30. November 2014

Ich glaube, man nennt es Party

Ich bin normalerweise kein Mensch, der gerne auf Partys geht.

Also doch, eigentlich mag ich Partys, wenn ich alle kenne oder zumindestens den Großteil.

Nun habe ich mich schließlich dazu bewegen können auf eine dieser Schülerpartys zu gehen. Nachdem man wunderbar begrüßt wurde mit einem Lächeln und großer Freude und einen viel zu niedrigen Preis bezahlte, durfte man in den Club reingehen.

Wohin man nur guckte, sah man absolut damenhafte Mädchen und auch absolut nüchtern. Den eigenen Mantel durfte man schließlich auch für nur einen Euro oder zwei abgeben.

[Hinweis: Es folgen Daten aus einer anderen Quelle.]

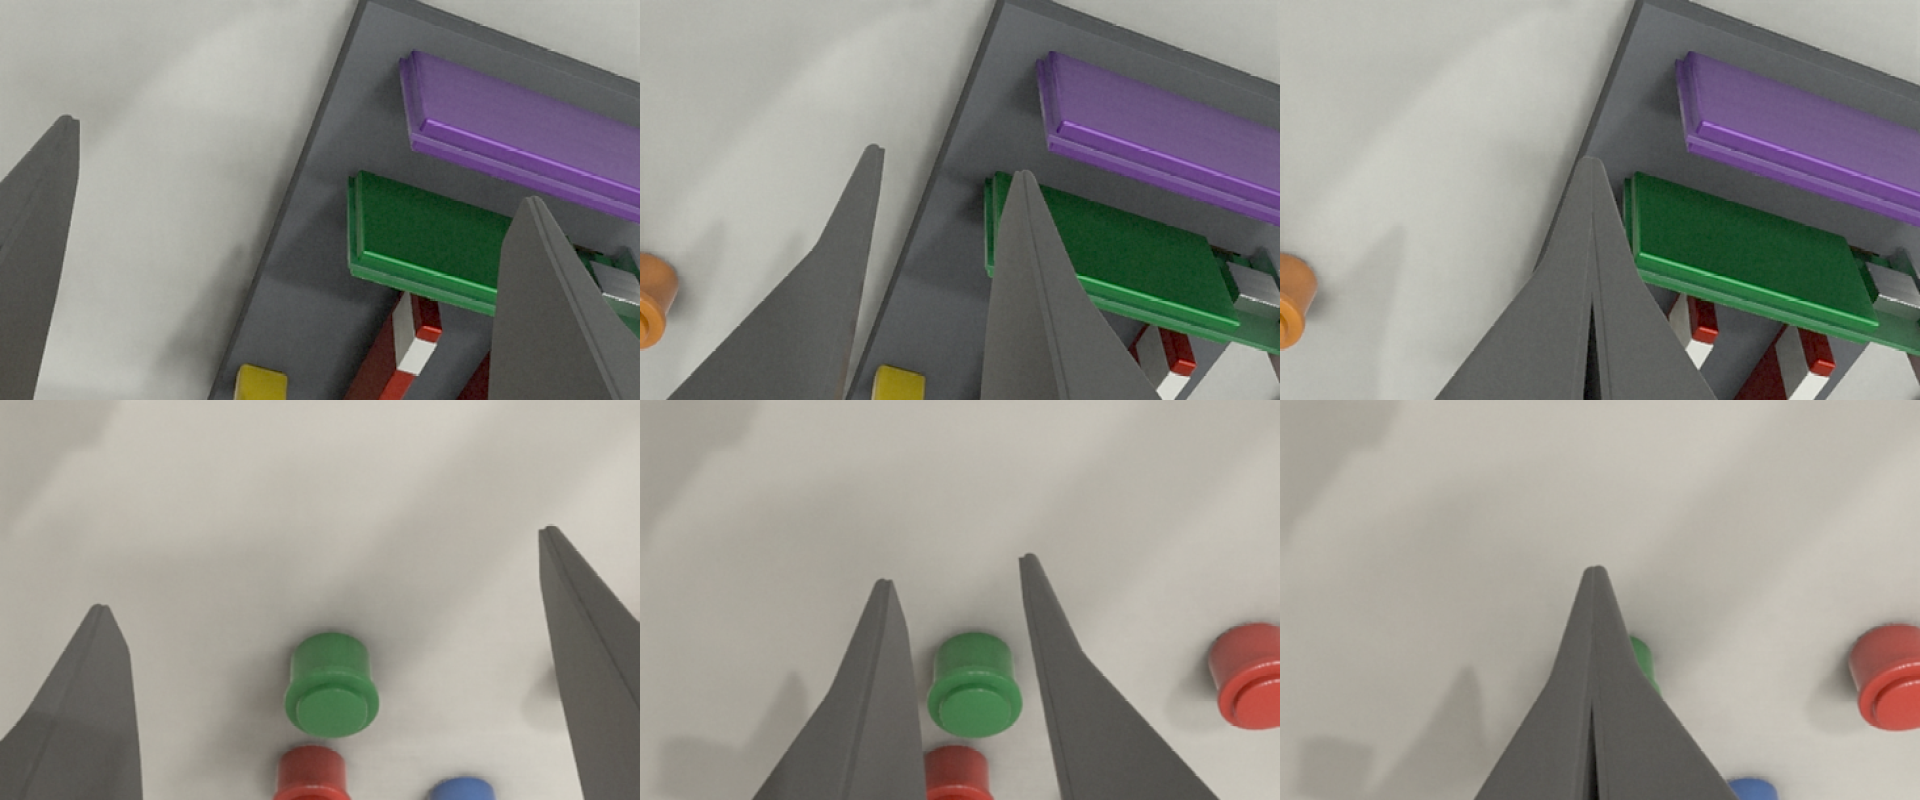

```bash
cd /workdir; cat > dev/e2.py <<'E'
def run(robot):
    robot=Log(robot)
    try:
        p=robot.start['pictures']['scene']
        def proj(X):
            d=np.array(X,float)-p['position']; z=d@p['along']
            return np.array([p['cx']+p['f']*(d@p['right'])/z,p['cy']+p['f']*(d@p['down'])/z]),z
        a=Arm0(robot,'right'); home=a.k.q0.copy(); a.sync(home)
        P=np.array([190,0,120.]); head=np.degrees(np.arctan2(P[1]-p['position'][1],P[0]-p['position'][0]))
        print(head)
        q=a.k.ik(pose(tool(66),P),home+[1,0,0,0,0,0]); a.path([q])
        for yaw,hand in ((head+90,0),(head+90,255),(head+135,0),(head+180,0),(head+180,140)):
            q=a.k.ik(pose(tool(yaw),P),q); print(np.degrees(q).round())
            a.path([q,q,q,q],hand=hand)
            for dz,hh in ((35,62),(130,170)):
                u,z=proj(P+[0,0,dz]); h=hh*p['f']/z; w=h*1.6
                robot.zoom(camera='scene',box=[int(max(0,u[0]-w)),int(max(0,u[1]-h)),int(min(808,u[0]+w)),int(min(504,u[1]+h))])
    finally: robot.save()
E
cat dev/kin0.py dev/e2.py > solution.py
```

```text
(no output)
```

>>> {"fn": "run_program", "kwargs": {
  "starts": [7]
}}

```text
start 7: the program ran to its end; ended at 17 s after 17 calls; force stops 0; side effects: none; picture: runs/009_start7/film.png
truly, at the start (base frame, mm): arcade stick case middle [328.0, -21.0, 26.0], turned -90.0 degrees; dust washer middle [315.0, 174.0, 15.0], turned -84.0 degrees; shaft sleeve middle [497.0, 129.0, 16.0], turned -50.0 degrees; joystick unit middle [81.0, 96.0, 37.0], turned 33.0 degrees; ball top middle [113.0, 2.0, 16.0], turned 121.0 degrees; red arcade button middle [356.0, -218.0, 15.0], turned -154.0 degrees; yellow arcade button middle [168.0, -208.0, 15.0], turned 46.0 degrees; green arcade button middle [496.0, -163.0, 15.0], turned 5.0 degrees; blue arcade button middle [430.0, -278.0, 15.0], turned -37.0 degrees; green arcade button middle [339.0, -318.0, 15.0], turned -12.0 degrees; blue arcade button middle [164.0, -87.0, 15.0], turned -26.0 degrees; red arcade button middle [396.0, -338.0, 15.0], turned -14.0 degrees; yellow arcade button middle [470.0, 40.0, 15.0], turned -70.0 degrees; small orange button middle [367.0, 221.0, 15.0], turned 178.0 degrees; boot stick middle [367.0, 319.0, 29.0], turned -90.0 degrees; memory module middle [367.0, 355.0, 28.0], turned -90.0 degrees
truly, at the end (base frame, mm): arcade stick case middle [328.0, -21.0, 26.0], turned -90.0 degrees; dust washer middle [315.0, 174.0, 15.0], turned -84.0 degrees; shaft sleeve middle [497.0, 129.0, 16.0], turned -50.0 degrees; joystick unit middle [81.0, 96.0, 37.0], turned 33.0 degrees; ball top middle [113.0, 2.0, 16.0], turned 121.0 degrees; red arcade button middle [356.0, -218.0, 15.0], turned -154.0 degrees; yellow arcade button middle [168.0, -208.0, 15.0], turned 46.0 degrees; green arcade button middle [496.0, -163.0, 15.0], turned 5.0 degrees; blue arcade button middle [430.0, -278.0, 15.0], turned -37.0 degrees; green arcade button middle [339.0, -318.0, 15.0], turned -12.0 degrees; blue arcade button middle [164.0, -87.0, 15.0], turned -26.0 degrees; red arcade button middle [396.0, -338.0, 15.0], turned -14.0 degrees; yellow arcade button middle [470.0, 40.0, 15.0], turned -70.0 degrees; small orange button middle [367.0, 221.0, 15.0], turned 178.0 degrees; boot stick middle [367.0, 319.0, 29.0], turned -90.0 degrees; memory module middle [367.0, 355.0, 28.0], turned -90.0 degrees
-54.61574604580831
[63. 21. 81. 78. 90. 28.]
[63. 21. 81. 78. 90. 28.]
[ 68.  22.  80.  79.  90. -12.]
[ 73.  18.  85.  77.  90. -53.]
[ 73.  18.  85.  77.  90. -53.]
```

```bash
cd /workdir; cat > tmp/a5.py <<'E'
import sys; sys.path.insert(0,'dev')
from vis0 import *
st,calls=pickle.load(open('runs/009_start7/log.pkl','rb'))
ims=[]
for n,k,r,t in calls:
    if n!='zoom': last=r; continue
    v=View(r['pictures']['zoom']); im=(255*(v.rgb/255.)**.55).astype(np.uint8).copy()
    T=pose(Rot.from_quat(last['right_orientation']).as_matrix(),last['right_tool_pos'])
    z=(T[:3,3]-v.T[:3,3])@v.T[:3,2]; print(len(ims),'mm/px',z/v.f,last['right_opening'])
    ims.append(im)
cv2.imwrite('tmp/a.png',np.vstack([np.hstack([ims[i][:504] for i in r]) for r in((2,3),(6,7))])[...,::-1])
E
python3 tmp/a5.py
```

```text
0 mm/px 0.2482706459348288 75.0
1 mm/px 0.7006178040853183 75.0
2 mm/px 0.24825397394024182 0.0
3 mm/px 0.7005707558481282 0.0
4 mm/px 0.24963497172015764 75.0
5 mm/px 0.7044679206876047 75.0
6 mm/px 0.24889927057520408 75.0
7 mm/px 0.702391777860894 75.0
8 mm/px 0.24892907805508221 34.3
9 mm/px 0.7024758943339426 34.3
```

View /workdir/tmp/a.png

....Gut, ich wollte es auf die sarkastische Art machen, aber ich muss es wohl anders beschreiben.

Um ehrlich zu sagen, fühlte ich mich wie im Zoo. Viele Mädchen standen in einer Reihe mit der Hand an der Wand oder am Spiegel und "tanzten".

Und dann gab es auch noch die Tanzfläche, wo man auch tanzen konnte.
Ständig wurde man von Gockeln, pardon Jungs herumgeschubst, die den Hühner, pardon Mädchen den Hof gemacht haben.

Das auch noch auf sehr charmante Weise...ohne ihr Gesicht anzusehen.

Vielleicht bin ich ja altmodisch, aber ich mag es meinem Tanzpartner in die Augen zu sehen..oder wenigstens in sein oder ihr Gesicht.

Ich finde es schön, dass wir in einer Zeit leben, in der Mädchen tragen können, was sie wollen.

Aber andererseits stimmt dies auch nicht.
Es sind nicht die Jungs, die uns zu Objekten degradieren. Es sind wir selbst.
Die Frauen in Filmen, in den Zeitschriften und selbst die Aussage "Was hat die denn da an?", wenn ein Mädchen mal in Lumpen rumläuft, namens Jeans.

Jedes Mädchen kann so viele bauchreife Oberteile tragen wie sie will. Ich verurteile sie..fast nicht. Aber dann darf ich auch meine verrückten Sachen anziehen.

Ich bin verwirrt.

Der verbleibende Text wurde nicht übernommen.